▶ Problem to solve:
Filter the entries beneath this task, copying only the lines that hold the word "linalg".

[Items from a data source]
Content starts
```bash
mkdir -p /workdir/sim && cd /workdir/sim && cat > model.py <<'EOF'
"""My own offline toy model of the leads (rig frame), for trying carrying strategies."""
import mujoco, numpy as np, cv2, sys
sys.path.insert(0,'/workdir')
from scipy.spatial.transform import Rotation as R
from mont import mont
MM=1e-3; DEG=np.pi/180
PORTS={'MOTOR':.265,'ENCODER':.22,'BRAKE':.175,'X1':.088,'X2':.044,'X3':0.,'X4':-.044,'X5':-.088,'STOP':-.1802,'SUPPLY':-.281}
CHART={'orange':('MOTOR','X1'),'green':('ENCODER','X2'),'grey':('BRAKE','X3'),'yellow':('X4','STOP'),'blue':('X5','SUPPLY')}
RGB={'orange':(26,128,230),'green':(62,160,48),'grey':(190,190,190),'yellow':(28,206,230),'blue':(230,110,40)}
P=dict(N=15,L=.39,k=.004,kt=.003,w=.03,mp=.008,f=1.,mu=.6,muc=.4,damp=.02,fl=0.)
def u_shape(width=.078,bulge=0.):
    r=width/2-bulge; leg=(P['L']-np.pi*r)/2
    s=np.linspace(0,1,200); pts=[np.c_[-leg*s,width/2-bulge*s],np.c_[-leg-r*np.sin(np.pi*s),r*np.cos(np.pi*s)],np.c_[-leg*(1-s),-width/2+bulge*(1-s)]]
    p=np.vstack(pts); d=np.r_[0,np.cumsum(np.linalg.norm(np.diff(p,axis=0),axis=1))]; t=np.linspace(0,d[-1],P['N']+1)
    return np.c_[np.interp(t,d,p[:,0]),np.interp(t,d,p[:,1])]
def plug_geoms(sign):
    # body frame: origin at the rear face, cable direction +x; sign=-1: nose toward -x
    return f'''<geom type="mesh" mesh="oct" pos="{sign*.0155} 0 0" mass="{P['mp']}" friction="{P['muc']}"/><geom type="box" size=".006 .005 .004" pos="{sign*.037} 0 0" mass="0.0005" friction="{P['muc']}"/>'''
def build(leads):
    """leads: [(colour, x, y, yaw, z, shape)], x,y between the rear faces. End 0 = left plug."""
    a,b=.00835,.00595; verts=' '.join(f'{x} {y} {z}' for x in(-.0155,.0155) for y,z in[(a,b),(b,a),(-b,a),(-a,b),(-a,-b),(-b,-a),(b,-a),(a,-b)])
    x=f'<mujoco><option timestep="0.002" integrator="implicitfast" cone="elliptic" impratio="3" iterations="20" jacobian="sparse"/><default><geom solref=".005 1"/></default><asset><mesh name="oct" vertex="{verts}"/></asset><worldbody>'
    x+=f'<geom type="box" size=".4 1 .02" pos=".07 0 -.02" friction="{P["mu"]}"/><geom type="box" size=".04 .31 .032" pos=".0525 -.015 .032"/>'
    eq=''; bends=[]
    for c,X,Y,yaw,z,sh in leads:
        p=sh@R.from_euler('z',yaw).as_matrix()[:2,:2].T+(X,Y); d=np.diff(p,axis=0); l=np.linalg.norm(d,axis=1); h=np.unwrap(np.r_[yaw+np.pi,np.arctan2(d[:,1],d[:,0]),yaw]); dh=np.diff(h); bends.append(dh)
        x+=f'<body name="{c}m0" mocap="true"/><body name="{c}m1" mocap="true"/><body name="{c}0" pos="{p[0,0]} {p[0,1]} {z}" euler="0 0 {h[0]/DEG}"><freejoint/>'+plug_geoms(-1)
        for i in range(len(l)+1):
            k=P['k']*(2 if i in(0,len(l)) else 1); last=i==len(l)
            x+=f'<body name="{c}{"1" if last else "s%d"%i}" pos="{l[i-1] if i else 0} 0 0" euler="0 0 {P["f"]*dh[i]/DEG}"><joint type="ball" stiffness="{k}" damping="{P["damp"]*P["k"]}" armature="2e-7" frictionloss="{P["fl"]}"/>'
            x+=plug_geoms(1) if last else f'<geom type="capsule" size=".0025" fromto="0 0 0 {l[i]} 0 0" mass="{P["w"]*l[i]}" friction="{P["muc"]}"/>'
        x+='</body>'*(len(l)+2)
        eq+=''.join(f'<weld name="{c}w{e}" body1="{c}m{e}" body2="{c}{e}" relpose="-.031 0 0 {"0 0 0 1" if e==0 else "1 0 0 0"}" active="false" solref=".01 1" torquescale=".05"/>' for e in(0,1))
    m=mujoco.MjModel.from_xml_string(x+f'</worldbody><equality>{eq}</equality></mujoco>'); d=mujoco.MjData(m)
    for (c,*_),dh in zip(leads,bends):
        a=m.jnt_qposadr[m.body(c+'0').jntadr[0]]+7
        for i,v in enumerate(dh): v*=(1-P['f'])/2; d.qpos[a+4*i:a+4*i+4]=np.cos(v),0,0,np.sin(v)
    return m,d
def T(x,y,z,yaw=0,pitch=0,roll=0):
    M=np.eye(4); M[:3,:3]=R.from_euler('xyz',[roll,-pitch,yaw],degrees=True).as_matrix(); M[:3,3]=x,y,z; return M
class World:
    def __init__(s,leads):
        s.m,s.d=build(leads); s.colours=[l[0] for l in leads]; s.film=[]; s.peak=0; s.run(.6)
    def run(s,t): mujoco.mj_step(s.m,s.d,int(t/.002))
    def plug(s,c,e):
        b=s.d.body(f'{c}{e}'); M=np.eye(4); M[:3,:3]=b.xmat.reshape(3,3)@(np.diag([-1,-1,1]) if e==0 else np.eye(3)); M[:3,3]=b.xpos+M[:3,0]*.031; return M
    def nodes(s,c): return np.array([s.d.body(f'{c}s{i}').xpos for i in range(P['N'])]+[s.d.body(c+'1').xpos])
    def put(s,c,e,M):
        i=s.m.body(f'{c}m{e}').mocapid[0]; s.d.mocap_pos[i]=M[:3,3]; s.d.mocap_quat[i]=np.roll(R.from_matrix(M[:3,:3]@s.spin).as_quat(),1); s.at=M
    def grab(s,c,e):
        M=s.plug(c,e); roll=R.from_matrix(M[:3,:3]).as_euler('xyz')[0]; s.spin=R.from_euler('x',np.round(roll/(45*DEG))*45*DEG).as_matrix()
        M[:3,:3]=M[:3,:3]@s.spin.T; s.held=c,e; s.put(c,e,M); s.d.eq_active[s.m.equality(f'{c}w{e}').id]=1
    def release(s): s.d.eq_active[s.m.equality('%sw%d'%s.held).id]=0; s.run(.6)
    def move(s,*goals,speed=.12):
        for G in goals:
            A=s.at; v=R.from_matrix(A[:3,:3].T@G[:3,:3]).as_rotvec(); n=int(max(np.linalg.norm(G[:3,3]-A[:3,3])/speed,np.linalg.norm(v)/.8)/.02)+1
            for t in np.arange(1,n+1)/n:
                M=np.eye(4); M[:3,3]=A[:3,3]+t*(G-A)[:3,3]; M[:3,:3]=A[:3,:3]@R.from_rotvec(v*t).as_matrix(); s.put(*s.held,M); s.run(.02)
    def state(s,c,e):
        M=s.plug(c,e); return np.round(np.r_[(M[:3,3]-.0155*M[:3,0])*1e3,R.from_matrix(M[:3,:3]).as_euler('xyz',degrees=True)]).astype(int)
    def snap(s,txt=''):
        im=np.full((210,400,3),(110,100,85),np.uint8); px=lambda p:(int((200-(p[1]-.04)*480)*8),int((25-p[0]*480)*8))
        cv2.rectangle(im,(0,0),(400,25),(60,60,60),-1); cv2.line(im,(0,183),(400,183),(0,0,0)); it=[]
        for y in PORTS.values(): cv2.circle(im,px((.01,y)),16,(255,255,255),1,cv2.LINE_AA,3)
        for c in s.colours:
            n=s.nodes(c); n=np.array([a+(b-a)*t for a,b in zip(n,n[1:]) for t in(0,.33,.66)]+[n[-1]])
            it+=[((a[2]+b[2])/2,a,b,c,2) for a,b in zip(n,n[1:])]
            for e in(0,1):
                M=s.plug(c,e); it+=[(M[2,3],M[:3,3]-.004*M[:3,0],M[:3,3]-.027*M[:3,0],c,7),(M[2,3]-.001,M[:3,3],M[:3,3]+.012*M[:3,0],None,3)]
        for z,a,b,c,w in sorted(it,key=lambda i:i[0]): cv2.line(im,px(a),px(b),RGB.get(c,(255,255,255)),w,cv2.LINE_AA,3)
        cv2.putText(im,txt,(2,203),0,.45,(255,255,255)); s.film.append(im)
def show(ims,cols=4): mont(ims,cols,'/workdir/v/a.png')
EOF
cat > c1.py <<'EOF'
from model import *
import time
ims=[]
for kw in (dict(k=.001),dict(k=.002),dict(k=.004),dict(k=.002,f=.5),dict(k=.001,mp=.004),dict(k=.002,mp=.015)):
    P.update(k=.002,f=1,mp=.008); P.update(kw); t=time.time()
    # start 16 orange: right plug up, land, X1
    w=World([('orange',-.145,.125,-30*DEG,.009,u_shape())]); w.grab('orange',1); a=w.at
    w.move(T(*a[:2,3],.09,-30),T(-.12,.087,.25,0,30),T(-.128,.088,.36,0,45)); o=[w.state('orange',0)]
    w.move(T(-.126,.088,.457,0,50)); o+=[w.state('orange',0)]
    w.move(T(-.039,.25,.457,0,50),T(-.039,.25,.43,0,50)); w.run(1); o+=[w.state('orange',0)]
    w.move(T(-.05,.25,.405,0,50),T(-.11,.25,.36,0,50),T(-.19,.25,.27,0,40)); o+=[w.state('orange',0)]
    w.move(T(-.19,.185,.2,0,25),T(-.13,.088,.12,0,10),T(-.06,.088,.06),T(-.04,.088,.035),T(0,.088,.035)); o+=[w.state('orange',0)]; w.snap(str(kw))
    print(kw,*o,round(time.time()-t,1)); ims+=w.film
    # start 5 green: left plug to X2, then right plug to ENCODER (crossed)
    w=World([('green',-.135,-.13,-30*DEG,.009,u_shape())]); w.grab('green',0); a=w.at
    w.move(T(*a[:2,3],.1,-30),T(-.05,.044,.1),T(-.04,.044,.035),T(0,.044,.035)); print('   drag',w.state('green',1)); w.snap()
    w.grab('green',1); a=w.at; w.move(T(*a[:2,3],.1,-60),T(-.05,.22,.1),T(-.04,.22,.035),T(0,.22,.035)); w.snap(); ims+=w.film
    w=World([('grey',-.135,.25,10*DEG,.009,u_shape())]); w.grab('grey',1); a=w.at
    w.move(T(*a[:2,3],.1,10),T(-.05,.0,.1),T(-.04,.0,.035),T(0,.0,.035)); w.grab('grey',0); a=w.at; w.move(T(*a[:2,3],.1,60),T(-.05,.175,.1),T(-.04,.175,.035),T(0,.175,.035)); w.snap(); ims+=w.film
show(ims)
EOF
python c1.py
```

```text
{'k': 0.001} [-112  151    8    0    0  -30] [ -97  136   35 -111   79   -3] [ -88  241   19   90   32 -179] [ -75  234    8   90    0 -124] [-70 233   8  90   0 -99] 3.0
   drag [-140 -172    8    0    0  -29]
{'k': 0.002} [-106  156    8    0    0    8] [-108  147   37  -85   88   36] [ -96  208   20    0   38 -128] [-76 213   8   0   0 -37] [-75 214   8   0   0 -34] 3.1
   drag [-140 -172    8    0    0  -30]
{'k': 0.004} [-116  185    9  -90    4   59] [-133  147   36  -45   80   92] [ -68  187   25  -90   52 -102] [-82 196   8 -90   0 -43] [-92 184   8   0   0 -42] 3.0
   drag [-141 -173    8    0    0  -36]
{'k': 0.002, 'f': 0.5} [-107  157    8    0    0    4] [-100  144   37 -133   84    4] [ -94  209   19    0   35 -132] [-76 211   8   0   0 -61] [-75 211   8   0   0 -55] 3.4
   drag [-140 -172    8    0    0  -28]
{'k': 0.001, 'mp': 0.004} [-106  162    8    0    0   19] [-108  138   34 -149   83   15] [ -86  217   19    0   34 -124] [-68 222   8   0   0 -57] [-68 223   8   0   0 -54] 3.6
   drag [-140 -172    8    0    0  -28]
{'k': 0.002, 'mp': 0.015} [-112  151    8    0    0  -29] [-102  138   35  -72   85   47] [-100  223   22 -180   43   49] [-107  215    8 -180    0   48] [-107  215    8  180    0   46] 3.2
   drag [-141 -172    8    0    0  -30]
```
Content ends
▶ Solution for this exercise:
    p=np.vstack(pts); d=np.r_[0,np.cumsum(np.linalg.norm(np.diff(p,axis=0),axis=1))]; t=np.linspace(0,d[-1],P['N']+1)
        p=sh@R.from_euler('z',yaw).as_matrix()[:2,:2].T+(X,Y); d=np.diff(p,axis=0); l=np.linalg.norm(d,axis=1); h=np.unwrap(np.r_[yaw+np.pi,np.arctan2(d[:,1],d[:,0]),yaw]); dh=np.diff(h); bends.append(dh)
            A=s.at; v=R.from_matrix(A[:3,:3].T@G[:3,:3]).as_rotvec(); n=int(max(np.linalg.norm(G[:3,3]-A[:3,3])/speed,np.linalg.norm(v)/.8)/.02)+1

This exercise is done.